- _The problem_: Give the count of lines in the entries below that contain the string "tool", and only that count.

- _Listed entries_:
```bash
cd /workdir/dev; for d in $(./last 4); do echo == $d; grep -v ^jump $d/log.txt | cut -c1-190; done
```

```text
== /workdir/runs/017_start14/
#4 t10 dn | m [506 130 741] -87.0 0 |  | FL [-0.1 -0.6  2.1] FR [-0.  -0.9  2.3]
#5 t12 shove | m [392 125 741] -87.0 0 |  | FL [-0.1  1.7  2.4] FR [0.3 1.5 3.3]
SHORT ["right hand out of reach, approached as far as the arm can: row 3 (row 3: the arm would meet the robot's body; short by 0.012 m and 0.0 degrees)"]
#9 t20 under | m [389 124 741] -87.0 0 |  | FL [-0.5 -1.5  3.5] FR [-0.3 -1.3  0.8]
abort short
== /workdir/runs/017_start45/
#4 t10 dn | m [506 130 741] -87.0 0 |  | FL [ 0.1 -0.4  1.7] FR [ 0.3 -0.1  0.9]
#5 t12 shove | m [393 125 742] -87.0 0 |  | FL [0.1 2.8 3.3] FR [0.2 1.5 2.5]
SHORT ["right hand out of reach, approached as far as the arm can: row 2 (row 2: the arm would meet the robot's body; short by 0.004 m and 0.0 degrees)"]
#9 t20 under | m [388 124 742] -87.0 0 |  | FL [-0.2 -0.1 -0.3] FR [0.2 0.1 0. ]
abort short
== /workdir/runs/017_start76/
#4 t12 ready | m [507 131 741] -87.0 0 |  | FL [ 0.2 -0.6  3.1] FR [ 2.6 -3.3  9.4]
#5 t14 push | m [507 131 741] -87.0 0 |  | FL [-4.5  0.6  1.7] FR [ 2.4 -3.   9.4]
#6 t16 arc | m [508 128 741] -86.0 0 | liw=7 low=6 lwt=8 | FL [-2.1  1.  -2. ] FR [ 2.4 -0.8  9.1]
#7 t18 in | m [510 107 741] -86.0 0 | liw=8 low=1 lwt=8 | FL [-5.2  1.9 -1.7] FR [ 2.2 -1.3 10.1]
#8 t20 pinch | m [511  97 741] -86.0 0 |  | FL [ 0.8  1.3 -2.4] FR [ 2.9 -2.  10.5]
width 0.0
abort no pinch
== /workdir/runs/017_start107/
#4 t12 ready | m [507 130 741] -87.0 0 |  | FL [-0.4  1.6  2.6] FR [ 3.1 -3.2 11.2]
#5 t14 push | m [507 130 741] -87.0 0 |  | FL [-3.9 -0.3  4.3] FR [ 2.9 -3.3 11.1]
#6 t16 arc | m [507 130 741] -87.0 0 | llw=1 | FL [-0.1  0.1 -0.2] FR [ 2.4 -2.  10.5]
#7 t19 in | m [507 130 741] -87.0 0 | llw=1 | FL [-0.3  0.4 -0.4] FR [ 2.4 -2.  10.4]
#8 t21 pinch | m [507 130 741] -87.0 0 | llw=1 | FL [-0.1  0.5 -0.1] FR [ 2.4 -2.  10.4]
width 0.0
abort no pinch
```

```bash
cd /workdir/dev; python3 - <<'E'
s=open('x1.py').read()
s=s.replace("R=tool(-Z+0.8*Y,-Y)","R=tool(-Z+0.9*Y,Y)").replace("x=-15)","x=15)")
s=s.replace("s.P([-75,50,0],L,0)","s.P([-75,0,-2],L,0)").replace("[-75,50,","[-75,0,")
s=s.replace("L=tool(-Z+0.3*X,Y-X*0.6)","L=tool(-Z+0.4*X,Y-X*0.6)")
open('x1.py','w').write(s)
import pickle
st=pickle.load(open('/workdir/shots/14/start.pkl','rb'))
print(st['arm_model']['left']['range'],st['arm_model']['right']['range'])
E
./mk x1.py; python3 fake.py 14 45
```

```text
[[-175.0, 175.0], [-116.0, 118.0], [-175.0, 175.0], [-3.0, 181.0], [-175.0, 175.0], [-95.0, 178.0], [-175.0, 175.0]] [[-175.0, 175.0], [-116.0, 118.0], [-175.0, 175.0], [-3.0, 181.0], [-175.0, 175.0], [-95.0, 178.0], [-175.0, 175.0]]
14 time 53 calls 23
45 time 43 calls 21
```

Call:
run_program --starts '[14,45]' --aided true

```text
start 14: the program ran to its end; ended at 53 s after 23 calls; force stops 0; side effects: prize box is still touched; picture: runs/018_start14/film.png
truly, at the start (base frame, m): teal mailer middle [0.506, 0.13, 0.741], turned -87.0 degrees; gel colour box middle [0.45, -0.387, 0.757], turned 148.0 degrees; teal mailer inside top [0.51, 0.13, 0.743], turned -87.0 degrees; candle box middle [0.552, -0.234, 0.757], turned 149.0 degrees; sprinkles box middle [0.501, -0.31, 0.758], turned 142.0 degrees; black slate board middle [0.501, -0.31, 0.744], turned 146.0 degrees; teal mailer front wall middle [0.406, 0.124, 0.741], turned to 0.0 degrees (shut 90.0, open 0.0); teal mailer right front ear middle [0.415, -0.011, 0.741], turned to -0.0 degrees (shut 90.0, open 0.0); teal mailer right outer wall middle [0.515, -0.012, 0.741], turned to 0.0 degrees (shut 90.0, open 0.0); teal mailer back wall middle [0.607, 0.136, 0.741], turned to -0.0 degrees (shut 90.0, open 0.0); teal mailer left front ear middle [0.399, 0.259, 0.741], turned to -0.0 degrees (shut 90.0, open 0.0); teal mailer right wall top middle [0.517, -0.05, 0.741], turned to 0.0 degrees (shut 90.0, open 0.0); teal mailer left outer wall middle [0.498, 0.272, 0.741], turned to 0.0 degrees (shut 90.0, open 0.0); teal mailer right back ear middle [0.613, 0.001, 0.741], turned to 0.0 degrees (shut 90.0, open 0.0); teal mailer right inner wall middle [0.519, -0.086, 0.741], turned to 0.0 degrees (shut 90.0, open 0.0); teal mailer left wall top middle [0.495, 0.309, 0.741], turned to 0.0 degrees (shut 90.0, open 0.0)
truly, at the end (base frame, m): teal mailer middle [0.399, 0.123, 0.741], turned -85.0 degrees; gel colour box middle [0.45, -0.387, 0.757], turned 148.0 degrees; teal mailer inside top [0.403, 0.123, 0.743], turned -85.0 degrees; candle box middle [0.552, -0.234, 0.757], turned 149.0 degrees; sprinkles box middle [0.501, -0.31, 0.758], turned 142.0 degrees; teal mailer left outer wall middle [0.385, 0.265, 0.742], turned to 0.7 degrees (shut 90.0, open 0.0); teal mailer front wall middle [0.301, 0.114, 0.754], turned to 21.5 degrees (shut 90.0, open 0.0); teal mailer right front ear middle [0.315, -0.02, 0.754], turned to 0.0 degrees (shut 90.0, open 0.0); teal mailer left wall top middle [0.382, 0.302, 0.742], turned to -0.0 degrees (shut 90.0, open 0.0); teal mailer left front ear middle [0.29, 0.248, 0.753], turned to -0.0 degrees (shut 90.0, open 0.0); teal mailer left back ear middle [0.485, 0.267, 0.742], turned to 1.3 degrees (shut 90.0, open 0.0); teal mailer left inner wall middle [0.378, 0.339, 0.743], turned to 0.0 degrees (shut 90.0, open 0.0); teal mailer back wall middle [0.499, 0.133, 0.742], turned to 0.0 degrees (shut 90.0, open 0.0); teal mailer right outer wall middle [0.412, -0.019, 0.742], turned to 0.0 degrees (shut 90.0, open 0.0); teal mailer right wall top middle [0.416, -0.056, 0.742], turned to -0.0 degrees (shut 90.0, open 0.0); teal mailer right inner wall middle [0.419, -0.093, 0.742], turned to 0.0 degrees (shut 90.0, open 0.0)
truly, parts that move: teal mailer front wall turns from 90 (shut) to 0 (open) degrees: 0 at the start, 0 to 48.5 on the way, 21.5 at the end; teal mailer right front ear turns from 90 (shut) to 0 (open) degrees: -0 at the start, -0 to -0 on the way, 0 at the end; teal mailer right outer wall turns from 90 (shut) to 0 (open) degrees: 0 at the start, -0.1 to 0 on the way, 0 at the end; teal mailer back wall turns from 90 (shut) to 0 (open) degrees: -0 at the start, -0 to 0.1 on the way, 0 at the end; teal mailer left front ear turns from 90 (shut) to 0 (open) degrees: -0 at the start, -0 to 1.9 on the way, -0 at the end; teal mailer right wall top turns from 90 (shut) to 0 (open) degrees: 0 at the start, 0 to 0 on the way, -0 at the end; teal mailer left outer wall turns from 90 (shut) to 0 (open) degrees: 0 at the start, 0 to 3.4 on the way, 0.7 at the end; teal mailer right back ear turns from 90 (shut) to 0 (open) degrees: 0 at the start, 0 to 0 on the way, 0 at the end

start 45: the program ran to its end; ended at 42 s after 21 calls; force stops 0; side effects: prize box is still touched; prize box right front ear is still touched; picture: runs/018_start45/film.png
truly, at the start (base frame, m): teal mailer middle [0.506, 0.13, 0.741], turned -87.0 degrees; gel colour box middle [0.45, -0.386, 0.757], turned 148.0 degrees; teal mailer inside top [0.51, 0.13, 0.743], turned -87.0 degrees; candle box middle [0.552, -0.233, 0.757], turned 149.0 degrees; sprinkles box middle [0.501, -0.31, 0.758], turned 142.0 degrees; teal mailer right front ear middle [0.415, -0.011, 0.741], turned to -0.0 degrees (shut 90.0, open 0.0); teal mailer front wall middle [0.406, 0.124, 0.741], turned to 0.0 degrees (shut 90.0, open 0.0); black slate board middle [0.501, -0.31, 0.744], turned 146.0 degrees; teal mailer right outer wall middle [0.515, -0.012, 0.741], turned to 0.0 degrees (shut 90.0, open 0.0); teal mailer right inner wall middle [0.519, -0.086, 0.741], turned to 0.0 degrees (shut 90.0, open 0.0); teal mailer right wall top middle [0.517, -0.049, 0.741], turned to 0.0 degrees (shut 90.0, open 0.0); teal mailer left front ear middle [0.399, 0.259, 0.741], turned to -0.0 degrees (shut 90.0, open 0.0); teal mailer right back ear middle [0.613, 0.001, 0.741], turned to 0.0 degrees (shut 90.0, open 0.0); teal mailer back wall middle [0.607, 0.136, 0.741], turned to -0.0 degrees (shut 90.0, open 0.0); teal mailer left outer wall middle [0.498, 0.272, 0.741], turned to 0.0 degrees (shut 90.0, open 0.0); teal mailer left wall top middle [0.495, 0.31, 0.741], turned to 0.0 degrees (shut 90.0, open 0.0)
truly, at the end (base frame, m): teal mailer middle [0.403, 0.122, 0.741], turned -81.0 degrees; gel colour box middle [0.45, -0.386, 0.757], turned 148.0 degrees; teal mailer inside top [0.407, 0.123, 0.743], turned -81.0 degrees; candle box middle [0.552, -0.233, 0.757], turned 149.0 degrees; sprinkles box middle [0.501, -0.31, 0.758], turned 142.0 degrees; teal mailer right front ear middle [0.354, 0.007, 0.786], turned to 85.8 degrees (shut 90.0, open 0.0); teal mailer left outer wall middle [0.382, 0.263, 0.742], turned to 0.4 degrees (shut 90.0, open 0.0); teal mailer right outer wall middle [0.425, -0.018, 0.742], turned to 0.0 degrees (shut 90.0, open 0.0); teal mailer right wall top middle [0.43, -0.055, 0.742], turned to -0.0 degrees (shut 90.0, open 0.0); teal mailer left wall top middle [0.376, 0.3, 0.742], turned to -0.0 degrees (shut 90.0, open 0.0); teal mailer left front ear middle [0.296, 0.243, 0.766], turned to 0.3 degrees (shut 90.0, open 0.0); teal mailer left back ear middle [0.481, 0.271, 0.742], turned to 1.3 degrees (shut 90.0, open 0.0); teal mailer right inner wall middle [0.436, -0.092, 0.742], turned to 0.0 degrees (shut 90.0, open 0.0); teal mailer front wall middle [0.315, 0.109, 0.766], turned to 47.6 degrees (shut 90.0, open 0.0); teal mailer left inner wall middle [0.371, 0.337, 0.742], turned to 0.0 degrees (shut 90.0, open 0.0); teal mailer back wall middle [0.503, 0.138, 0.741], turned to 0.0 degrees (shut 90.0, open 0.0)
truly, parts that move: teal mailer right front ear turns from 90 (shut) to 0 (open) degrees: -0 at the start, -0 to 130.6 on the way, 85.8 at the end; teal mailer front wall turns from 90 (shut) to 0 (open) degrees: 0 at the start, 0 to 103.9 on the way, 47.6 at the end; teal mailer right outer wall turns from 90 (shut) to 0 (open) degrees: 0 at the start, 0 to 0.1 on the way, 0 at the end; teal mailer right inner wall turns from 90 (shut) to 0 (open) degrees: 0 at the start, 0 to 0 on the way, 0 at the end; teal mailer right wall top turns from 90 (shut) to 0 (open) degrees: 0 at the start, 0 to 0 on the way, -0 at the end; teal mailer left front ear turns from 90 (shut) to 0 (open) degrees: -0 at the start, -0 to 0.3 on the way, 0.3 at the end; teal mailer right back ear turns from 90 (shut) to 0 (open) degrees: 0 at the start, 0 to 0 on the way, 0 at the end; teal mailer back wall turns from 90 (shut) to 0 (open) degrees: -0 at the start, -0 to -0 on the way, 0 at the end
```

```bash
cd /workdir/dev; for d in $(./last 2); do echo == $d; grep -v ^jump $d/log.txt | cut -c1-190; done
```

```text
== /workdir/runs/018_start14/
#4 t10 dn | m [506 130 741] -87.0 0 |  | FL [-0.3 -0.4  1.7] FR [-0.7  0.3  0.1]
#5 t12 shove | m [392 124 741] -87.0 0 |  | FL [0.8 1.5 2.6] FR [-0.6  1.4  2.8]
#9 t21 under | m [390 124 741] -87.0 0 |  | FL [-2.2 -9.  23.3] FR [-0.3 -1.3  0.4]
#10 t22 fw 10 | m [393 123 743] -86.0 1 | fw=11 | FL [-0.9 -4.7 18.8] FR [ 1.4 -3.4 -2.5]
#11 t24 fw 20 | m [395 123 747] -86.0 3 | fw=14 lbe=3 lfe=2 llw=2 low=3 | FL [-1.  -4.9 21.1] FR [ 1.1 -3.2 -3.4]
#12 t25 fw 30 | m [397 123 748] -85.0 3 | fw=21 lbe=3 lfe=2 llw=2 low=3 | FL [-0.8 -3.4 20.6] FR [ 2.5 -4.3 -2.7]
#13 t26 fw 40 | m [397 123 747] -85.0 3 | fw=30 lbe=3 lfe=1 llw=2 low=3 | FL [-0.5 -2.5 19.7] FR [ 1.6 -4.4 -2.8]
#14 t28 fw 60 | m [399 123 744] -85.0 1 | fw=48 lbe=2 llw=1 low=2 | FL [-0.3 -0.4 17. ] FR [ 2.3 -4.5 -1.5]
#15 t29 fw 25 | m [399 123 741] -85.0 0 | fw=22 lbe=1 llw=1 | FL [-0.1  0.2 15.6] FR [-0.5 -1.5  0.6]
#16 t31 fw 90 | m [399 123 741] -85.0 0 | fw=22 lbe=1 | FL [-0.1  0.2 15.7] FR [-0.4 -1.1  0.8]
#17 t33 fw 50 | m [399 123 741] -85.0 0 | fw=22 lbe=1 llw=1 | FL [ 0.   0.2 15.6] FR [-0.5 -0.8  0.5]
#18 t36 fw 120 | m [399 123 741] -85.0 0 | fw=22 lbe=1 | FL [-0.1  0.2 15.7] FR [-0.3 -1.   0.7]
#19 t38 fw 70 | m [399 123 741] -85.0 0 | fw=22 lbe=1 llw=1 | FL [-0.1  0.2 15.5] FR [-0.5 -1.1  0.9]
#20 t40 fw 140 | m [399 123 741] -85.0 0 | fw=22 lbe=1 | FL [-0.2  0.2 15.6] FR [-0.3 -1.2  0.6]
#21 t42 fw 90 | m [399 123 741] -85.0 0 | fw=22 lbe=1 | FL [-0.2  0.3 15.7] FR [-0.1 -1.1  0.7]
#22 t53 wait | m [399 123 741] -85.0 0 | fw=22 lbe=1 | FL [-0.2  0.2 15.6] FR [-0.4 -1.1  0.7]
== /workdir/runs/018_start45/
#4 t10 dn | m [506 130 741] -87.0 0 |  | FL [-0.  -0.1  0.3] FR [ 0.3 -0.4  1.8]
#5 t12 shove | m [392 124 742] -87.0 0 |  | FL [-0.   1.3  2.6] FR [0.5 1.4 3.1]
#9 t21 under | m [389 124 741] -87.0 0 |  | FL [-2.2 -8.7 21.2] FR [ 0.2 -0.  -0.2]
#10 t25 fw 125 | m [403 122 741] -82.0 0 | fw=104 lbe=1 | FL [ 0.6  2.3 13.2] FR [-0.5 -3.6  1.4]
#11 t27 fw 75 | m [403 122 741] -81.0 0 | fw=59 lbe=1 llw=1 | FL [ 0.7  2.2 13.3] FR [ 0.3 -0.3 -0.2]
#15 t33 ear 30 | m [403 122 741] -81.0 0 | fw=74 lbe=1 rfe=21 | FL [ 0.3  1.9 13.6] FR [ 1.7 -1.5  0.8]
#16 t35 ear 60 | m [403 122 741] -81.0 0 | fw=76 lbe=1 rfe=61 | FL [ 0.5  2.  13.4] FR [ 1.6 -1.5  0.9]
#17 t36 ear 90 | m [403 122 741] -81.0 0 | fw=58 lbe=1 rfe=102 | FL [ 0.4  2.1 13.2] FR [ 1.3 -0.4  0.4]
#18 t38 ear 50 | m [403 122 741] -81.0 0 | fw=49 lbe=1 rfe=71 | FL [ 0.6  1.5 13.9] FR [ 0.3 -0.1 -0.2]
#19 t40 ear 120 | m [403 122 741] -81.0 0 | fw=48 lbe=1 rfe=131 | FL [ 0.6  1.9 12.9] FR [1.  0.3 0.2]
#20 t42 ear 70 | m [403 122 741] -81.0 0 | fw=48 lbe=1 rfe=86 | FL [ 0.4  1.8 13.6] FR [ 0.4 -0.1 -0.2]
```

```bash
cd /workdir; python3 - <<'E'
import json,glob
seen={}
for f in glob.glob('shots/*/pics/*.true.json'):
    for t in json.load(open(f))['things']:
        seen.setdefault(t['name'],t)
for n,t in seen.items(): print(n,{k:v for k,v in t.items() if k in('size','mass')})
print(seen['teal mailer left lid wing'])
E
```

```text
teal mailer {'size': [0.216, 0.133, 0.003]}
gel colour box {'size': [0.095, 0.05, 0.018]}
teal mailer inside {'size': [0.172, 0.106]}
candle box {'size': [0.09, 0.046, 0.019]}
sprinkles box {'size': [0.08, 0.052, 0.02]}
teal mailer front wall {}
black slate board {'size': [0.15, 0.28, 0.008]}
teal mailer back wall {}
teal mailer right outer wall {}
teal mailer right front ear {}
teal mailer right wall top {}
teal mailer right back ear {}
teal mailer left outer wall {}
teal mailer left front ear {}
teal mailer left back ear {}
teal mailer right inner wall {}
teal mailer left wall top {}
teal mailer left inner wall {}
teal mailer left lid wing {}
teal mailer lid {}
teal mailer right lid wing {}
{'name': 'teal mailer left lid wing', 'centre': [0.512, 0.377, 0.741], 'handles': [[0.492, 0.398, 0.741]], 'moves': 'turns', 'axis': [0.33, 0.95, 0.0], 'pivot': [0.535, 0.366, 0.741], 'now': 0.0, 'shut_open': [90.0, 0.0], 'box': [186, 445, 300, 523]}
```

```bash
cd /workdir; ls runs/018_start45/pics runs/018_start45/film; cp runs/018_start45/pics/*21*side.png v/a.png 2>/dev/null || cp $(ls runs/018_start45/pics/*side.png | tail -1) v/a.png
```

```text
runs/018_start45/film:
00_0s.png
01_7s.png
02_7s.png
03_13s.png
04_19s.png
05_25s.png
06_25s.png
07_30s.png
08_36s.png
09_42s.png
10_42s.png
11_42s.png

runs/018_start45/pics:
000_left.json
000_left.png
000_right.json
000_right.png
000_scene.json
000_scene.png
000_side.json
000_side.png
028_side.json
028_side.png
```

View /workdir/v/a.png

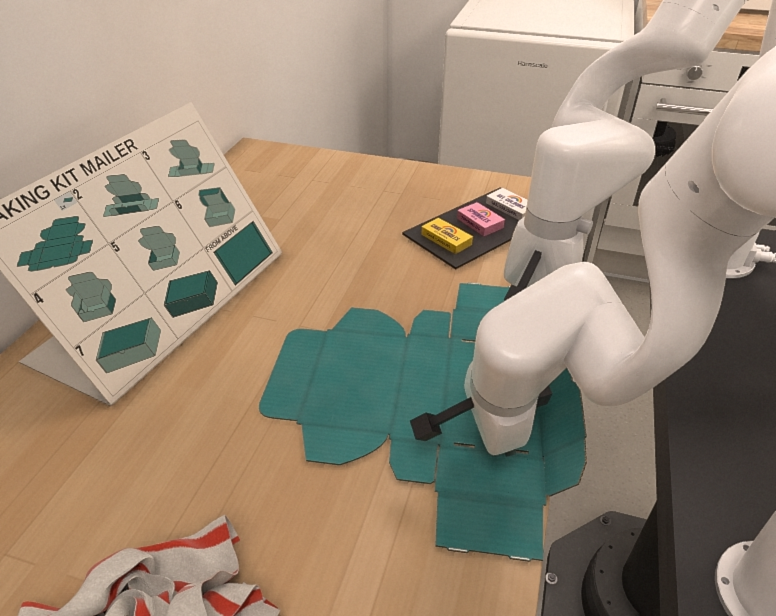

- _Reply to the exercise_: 2